Allotment Apple Tree - The Grazer

Apple and Cinnamon Cake Recipe - The Grazer

I think I've been asked for this recipe more than any other recently, pretty much everyone who has ordered it at Cook House wants to know how to make it so I thought I'd better get on with writing it up.

Incidentally it is the cake that a woman once described on Facebook as 'so dry it was impossible to swallow'. She laid into me in front of lots of customers at Cook House when I had just opened, I'll never forget it. She said she would never be back, thankfully. I'd also like to add that she ate every last (dry) crumb of her cake. Thankfully everyone else seems to like it a lot. I suggest you try it and see for yourself...

Get your cake tin ready and lined and preheat the oven to 160˚C.

Peel one large cooking apple... I'm going to have to make a lot of cakes to get through all the allotment apples! and cut it into thick slices.

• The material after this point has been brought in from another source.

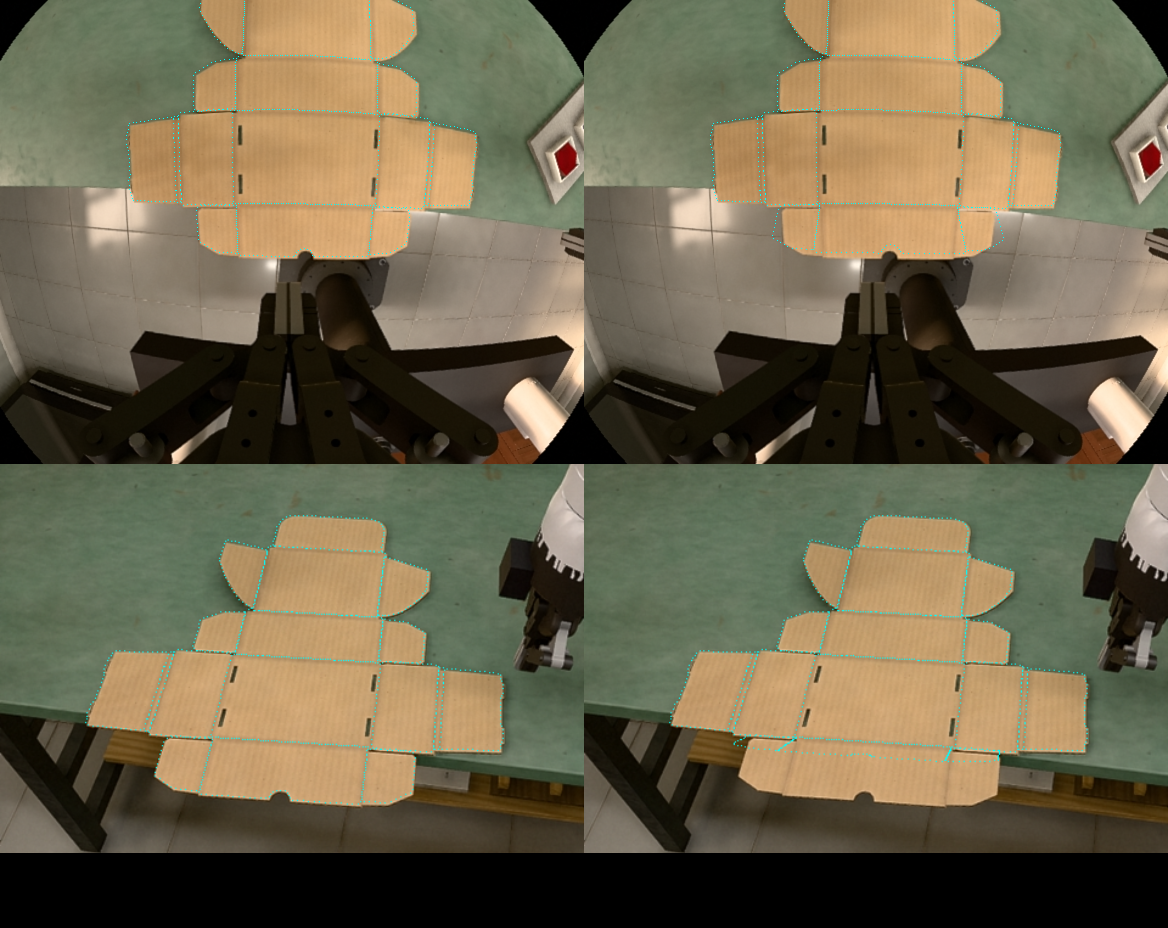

Melt 150g of butter in a pan on a gentle heat. Then add 225g of self raising flour to a bowl, followed by 225g of caster sugar, a teaspoon of baking powder and 3/4 teaspoon of cinnamon. Give all the dry stuff a good mix and make sure there are no clumps. Beat 2 eggs in another bowl and add a dash of almond essence, about 1/4 teaspoon.

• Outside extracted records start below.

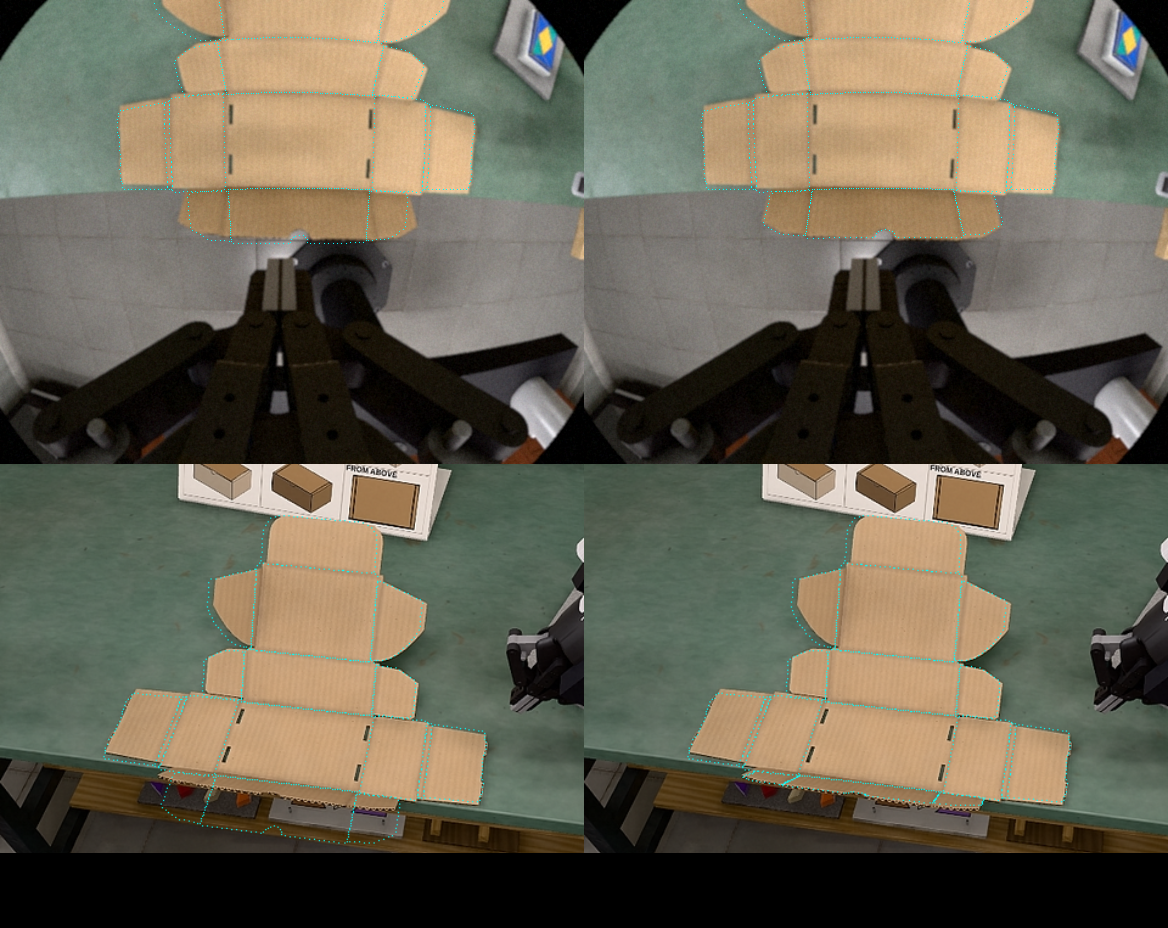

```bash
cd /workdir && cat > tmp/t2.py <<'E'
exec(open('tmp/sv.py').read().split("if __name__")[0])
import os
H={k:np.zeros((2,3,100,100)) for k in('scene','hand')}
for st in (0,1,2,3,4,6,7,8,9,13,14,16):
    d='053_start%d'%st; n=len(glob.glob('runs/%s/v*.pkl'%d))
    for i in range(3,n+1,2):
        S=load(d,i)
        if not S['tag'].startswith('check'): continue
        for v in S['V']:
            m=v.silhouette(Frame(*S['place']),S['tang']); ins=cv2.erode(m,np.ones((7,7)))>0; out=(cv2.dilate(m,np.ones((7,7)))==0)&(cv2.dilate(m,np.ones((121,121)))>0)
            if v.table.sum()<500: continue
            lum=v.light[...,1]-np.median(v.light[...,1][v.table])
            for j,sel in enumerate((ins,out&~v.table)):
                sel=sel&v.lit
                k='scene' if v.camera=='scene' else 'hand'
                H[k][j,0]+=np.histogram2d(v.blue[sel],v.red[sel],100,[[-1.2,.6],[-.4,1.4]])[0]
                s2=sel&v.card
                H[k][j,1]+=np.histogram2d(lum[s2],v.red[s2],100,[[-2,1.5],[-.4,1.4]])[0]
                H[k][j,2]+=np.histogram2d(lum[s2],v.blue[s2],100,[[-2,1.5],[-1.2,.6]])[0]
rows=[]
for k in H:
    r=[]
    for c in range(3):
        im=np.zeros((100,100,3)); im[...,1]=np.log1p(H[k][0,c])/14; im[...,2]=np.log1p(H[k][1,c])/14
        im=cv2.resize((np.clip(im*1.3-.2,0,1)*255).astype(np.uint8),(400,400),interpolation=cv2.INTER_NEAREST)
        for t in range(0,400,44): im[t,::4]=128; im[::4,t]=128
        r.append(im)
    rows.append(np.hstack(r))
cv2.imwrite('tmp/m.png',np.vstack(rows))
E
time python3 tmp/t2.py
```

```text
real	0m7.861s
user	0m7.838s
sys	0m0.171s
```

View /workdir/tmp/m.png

Then add the eggs and the melted butter to the dry mix and quickly bring it together using a spatula, it is almost like a batter when it is fully mixed.

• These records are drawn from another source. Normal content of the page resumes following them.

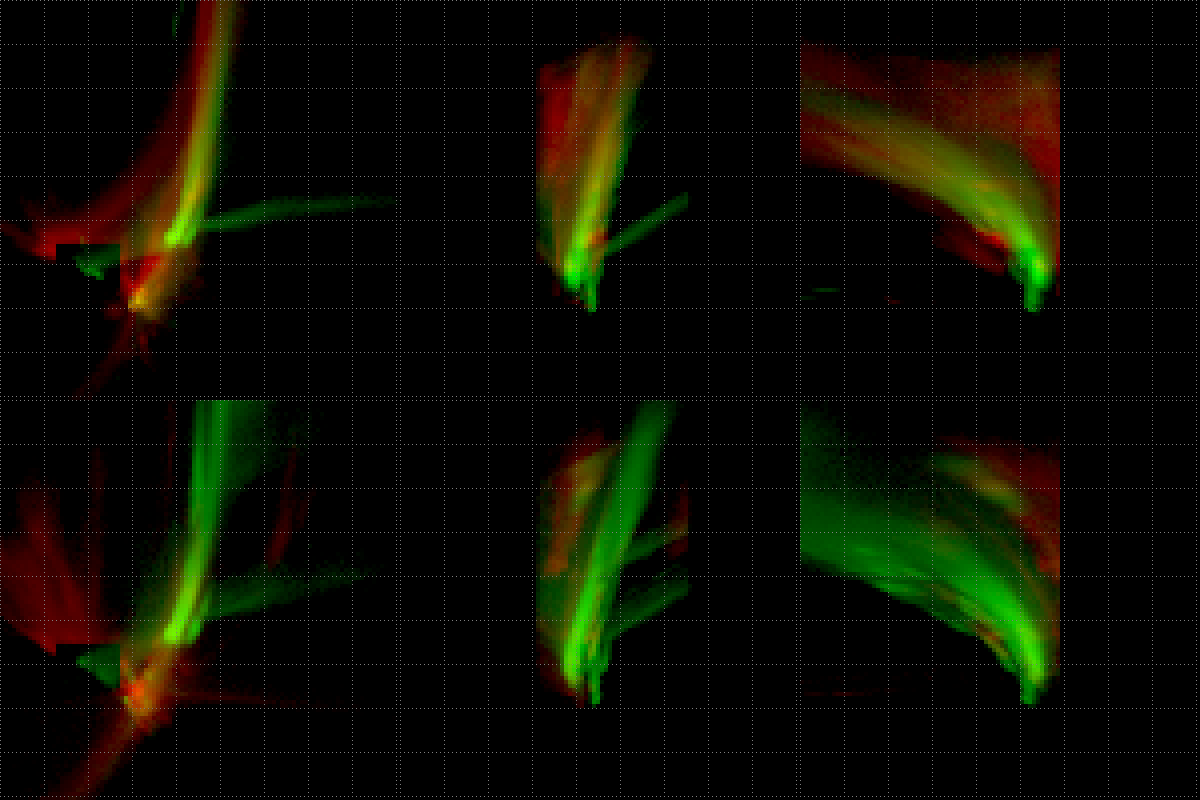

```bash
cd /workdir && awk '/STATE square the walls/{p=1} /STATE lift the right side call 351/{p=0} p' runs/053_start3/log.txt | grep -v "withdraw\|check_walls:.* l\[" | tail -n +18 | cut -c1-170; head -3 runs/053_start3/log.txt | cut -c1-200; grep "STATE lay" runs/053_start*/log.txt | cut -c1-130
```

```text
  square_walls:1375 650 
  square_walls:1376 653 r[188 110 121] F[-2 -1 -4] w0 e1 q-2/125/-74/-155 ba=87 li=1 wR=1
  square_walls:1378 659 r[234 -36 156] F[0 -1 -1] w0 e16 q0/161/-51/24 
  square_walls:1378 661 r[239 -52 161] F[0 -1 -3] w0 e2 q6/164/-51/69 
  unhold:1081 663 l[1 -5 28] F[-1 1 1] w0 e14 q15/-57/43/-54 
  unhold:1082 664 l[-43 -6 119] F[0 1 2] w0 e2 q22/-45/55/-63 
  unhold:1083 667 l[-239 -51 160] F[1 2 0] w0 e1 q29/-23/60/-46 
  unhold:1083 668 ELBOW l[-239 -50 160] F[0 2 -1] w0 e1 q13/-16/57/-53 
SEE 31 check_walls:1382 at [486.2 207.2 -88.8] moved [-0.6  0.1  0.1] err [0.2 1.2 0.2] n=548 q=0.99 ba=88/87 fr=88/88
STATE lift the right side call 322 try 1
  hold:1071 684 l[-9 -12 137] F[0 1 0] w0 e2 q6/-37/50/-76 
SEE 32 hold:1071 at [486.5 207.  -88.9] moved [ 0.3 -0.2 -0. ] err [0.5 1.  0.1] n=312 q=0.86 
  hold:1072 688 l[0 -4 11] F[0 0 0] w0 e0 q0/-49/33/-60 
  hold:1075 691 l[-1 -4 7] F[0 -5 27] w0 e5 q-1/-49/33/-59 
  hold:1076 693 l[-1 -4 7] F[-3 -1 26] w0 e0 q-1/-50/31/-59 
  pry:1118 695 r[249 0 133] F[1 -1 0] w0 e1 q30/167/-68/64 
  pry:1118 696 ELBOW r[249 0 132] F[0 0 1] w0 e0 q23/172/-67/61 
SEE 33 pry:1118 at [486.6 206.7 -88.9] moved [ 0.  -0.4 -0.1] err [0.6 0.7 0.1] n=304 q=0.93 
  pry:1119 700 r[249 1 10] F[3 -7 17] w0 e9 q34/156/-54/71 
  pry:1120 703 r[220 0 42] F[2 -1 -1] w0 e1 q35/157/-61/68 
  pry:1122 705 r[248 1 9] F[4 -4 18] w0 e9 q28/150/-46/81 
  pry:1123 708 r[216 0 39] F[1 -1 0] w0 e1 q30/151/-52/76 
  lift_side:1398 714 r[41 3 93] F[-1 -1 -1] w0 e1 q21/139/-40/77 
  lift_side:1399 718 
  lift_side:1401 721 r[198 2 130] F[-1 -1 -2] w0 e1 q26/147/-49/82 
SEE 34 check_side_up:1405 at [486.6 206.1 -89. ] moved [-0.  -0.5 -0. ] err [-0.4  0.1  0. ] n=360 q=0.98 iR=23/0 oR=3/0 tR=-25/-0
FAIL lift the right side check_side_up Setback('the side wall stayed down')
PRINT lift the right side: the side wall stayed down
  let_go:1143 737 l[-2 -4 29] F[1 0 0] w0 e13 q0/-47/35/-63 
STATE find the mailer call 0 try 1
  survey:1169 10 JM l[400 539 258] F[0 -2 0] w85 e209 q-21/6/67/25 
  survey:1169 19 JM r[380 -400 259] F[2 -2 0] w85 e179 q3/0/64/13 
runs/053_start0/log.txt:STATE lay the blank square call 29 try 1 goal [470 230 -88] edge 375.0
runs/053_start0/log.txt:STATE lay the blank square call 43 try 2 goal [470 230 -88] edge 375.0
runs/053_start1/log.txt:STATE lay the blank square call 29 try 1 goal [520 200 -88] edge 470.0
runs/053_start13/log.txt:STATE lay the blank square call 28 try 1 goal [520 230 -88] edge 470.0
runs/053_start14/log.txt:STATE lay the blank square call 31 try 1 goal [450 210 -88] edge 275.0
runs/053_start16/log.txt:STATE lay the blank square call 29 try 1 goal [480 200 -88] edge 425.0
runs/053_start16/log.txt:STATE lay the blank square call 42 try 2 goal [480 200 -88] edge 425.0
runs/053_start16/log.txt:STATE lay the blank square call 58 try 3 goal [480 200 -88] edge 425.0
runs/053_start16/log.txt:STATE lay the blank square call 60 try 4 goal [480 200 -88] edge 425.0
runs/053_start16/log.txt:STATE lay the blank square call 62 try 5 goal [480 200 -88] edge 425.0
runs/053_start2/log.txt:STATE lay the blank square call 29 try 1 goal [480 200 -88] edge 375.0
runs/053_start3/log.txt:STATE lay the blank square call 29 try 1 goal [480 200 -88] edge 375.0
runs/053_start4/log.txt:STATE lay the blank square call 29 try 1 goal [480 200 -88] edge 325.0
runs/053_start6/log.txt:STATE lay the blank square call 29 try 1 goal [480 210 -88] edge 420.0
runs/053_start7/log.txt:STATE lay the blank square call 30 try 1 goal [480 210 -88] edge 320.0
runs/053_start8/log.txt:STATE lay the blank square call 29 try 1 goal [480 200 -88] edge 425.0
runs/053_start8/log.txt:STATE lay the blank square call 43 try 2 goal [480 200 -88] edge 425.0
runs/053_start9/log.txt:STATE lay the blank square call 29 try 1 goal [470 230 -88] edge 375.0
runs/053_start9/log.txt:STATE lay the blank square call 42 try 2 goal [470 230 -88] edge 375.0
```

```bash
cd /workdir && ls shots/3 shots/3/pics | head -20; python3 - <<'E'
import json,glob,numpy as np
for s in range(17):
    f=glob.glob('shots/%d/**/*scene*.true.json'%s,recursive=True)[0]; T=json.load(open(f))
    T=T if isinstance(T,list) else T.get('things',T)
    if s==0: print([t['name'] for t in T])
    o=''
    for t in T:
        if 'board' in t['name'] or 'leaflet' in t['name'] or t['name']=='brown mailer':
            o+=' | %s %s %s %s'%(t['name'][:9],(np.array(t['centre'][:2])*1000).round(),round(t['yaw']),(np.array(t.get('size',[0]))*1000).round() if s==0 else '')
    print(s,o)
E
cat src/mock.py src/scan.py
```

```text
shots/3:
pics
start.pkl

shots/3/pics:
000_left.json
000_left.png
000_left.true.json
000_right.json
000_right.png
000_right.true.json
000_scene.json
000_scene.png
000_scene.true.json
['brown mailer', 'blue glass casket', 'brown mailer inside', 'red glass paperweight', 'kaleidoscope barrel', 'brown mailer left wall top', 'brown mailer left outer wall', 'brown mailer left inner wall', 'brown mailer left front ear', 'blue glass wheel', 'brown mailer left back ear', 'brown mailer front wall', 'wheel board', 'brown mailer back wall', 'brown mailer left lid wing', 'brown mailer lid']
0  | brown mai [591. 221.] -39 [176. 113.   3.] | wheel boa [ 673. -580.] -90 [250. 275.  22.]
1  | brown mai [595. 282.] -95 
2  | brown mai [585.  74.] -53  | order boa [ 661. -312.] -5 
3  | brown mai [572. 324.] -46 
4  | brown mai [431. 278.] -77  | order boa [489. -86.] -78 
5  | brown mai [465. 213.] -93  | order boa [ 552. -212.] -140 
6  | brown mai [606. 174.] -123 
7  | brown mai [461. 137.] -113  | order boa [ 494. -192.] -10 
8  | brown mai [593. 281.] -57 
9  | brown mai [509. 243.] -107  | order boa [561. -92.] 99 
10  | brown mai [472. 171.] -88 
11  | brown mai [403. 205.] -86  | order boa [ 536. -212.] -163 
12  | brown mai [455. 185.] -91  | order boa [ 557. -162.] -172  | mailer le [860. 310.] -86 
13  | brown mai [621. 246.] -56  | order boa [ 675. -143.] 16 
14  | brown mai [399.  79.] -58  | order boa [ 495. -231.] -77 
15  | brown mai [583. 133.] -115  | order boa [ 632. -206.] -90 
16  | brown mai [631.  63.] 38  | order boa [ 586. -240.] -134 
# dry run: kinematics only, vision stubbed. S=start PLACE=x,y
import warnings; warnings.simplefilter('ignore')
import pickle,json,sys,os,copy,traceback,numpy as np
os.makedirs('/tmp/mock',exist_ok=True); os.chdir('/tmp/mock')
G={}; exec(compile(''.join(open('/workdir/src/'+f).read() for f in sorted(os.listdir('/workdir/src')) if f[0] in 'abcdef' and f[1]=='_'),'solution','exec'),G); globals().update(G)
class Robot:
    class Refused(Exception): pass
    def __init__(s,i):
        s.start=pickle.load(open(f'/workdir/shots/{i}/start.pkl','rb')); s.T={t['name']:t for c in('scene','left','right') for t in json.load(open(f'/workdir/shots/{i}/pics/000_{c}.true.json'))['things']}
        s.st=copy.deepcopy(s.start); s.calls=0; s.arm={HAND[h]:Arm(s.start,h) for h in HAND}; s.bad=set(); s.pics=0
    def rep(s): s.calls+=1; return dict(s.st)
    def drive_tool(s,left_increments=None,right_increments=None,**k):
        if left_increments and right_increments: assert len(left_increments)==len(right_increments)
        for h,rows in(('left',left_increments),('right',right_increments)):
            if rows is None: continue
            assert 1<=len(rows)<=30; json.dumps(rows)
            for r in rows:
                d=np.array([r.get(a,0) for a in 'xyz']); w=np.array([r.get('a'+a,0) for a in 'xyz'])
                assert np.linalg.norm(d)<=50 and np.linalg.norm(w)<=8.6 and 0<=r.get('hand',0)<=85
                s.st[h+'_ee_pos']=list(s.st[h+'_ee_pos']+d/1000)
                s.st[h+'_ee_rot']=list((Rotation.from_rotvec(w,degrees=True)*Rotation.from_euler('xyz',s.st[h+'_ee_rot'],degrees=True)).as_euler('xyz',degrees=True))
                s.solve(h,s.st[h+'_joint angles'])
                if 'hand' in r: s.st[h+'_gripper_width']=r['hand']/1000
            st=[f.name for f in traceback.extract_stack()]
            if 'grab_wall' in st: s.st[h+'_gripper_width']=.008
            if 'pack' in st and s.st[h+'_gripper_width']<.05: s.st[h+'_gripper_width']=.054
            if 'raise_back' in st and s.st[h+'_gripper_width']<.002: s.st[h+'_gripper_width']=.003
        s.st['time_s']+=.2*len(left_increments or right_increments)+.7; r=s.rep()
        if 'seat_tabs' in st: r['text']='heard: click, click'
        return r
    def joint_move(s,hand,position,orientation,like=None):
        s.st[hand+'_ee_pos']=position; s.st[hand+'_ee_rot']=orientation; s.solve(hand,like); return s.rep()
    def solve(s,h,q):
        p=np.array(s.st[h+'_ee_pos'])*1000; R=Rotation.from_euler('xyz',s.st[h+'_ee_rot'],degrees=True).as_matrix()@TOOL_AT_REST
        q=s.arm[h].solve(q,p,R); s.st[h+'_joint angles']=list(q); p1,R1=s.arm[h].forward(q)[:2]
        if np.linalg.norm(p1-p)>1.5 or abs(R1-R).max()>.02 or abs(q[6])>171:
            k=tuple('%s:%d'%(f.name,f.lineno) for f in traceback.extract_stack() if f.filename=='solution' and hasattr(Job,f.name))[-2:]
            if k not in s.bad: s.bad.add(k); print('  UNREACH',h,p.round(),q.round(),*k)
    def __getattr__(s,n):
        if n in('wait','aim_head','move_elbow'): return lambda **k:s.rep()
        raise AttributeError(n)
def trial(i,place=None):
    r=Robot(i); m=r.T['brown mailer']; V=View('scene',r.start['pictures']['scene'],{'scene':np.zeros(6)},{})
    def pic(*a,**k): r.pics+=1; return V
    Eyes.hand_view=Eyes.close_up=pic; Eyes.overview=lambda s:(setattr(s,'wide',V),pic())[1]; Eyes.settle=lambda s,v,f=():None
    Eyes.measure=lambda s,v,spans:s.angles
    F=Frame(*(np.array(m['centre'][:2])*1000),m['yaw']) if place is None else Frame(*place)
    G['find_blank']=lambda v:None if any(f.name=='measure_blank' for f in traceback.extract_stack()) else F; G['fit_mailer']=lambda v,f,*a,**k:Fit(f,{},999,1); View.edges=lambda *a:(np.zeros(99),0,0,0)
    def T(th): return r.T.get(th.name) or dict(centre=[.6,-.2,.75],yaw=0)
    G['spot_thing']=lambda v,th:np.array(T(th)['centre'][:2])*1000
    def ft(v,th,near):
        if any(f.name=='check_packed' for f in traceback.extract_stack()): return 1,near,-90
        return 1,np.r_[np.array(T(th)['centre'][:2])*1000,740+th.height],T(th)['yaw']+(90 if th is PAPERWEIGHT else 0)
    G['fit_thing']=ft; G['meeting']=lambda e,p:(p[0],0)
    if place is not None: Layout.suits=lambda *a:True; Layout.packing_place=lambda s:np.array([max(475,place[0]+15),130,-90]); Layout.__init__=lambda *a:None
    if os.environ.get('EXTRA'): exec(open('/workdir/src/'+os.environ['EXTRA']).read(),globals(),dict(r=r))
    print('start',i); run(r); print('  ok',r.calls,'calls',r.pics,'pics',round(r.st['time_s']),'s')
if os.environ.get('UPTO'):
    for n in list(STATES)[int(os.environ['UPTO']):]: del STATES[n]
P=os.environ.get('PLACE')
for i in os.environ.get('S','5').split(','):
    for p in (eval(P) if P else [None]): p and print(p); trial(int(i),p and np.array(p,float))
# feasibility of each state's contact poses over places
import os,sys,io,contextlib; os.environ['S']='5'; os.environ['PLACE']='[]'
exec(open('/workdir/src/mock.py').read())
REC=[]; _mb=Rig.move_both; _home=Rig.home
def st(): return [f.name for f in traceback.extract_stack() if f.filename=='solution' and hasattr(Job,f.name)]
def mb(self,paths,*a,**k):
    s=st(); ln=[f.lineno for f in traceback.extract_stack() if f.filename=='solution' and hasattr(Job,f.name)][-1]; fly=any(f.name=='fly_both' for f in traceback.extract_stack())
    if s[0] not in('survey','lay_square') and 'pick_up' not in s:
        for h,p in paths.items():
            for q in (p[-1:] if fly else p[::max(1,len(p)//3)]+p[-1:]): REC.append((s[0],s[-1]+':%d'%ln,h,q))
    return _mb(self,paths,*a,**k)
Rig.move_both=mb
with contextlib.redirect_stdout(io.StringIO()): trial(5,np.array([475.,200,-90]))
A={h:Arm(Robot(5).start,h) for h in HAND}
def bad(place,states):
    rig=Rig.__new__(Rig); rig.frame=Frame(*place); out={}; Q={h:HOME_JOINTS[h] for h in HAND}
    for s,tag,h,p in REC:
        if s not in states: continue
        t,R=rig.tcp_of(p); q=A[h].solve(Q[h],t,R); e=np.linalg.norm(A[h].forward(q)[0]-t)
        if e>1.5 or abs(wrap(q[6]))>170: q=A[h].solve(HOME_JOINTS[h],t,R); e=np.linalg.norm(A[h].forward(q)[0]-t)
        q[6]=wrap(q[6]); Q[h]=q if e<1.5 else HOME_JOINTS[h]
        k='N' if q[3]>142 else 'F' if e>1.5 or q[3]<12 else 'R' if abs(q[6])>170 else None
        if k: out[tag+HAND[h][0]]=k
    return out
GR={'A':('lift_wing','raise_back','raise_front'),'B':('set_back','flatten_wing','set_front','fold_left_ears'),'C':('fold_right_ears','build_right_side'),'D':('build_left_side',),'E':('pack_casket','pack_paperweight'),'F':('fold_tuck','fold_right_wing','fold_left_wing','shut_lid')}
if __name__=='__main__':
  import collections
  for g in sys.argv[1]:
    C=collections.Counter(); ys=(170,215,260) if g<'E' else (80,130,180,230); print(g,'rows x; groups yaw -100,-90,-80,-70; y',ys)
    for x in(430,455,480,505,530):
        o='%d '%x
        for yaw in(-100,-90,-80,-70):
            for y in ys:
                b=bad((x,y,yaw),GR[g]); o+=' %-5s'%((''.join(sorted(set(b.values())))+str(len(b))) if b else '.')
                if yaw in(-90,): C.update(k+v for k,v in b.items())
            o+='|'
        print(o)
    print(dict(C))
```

Apple and Cinnamon Cake Recipe - The Grazer

Add 3/4 of the mix to a lined cake tin and spread it out. It might seem like there's not much of the mixture to you, but don't worry, that's how it is meant to be. Then add a layer of apples to the top of the mix, covering the whole lot. Then add the remaining 1/4 of the mix to the middle, on top of the apples. Then quickly pop it in the oven and bake for 50 minutes.

Sprinkle the top with a tiny bit of sugar when it comes out, it will smell amazing, all being well. The batter like mix means you almost get a buttery crust to the edges of the cake, with the middle staying warm and crumbly with soft layers of sweet apple. It is very good still warm from the oven with a dollop of cream, and will keep well for a couple of days in an airtight tin if you're feeling restrained and don't eat it all at once...

Apple and Cinnamon Cake Recipe - The Grazer

Apple and Cinnamon Cake Recipe - The Grazer

Sunday, 24 September 2017

Spiced Goat Mince Meatballs in a Roast Tomato & Pepper Sauce

These meatballs were just a bit off the cuff on a Friday night faffing about in the kitchen; I had a packet of goat mince that needed cooking and made it up as I went along. They turned out to be an absolute triumph, and one that I can't wait to make again. I flavoured the meatballs with fennel and coriander seeds, roast them and tossed them in a roast tomato and red pepper sauce, it was so delicious! If you haven't had much goat in the past I would highly recommend it, not as strong as lamb or beef, just a really delicate beautiful flavour, try it out...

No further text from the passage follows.